Wiener process - proof of independent increments I have defined the Wiener process to be a stochastic process $X_t$ with values in $\mathbb{R}$ such that $X_0=0$, the paths $t \mapsto X_t$ are continuous, and for any times $0<t_1<\dots<t_n$ and Borel sets $A_1,\dots,A_n \subset \mathbb{R}$:
$$
\mathbb{P}(X_{t_1} \in A_1, \dots, X_{t_n} \in A_n) = \int_{A_1}\dots\int_{A_n}p_{t_1}(0,x_1)\dots p_{t_n-t_{n-1}}(x_{n-1},x_n) \; \textrm{d}x_1\dots \textrm{d}x_n
$$
where 
$$
p_t(x,y) = \frac{1}{\sqrt{2\pi t}}e^{-\frac{(x-y)^2}{2t}} 
$$
is the transition density. From this definition, how do I prove that for any $0=t_0 \leq t_1 \leq \dots \leq t_n$, the increments
$$
X_{t_1}-X_{t_0}, \dots, X_{t_n}-X_{t_{n-1}}
$$
are independent? In general, the only way I know how to show that two RVs are independent is to show that their joint density function factorises into the product of the marginals, but I can't see how to do that here. Thanks for any help.

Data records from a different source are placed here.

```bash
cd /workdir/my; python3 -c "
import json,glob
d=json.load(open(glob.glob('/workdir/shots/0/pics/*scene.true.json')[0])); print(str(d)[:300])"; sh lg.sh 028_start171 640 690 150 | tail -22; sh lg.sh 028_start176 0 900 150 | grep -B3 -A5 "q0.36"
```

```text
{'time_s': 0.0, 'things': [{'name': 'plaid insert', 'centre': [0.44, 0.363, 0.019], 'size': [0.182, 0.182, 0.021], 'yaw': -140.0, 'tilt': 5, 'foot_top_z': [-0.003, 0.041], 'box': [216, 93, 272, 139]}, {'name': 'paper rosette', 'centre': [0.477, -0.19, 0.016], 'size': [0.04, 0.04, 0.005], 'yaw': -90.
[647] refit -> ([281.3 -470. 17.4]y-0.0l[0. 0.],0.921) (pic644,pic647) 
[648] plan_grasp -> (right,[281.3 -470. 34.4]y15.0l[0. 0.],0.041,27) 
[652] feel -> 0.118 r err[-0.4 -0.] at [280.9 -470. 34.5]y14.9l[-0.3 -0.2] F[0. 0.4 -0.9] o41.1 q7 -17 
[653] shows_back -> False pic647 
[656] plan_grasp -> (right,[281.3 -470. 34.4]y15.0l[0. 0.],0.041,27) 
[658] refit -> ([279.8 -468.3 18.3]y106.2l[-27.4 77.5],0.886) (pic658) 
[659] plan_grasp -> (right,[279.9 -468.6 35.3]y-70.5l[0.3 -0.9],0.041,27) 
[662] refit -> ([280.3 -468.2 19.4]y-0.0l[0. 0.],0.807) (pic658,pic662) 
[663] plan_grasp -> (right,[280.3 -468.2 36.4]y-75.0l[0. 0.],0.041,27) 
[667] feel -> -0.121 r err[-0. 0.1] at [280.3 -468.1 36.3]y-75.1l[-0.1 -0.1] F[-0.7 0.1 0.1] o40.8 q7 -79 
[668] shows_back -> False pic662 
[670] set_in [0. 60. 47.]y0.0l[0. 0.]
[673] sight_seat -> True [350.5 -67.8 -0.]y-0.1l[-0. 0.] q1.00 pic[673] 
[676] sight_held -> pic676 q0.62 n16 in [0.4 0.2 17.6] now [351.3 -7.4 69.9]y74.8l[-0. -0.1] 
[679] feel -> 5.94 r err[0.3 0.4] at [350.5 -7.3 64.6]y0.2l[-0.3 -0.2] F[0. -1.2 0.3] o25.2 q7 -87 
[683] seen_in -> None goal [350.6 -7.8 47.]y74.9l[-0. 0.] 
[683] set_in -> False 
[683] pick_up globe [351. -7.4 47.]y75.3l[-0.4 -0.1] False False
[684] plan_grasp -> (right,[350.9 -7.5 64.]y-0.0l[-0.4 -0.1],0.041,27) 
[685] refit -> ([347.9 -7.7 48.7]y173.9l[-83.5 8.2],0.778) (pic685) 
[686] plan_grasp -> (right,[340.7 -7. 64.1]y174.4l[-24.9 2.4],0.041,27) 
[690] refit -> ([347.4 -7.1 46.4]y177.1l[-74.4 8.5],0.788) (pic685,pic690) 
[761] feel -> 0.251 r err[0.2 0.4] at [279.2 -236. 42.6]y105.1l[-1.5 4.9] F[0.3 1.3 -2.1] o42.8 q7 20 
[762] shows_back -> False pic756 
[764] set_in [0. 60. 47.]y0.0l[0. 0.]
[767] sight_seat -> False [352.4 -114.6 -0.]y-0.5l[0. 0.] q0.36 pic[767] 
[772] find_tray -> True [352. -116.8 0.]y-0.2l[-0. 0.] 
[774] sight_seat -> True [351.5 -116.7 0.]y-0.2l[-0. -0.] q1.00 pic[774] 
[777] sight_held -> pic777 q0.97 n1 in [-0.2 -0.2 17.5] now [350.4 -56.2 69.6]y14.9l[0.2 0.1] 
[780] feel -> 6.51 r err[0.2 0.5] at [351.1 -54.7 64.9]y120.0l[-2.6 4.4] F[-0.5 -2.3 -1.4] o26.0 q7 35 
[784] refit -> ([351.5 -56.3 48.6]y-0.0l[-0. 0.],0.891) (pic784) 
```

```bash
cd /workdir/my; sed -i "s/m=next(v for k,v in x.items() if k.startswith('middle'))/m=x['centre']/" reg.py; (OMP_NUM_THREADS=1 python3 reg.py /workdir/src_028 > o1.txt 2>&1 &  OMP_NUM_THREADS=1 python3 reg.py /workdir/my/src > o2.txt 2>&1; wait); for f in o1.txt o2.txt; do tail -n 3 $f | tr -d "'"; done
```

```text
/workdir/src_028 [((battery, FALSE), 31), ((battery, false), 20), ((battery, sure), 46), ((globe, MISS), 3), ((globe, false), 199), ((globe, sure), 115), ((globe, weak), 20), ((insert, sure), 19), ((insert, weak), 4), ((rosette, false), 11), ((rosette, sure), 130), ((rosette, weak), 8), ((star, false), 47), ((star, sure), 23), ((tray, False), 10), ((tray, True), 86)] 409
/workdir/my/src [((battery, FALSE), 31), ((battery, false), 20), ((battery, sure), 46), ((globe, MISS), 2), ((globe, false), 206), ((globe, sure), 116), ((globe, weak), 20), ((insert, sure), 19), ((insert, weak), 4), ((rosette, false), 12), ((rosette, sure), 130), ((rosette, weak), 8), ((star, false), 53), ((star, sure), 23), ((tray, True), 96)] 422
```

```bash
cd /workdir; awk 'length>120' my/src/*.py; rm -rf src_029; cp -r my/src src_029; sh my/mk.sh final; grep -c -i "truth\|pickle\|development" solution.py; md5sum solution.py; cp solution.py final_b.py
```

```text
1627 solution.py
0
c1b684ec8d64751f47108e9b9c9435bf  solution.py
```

 A: First consider the case $n=2$. By definition, the joint distribution of $(X_{t_1},X_{t_2})$ is given by
$$p_{t_1}(0,x_1) p_{t_2-t_1}(x_1,x_2) \, dx_1 \, dx_2 = q_{t_1}(x_1) q_{t_2-t_1}(x_2-x_1) \, dx_1 \, dx_2$$
where
$$q_t(x) := \frac{1}{\sqrt{2\pi t}} \exp \left(- \frac{x^2}{2t} \right), \qquad x \in \mathbb{R}.$$
Consequently,
$$\begin{align*} \mathbb{E}\exp(\imath \xi X_{t_1} + \imath \, \eta (X_{t_2}-X_{t_1})) = \iint \exp(\imath \, \xi x_1+\imath \, \eta (x_2-x_1)) q_{t_1}(x_1) q_{t_2-t_1}(x_2-x_1) \, dx_2 \, dx_1 \end{align*}$$
For fixed $x_1$ we substitute, $y_2 := x_2 - x_1$ and obtain
$$ \begin{align*} \mathbb{E}\exp(\imath \xi X_{t_1} + \imath \, \eta (X_{t_2}-X_{t_1}) &= \iint \exp(\imath \, \xi x_1+\imath \, \eta y_2) q_{t_1}(x_1) q_{t_2-t_1}(y_2) \, dy_2 \, dx_1. \\ &= \left( \int e^{\imath \, \xi x_1} q_{t_1}(x_1) dx_1 \right) \left( \int e^{\imath \, \eta y_2} q_{t_2-t_1}(y_2) \, dy_2 \right) \\ &= \mathbb{E}e^{\imath \, \eta X_{t_1}} \cdot \mathbb{E}e^{\imath \eta (X_{t_2}-X_{t_1})}. \end{align*}$$
This finishes the proof for $n=2$. The general case is treated by induction.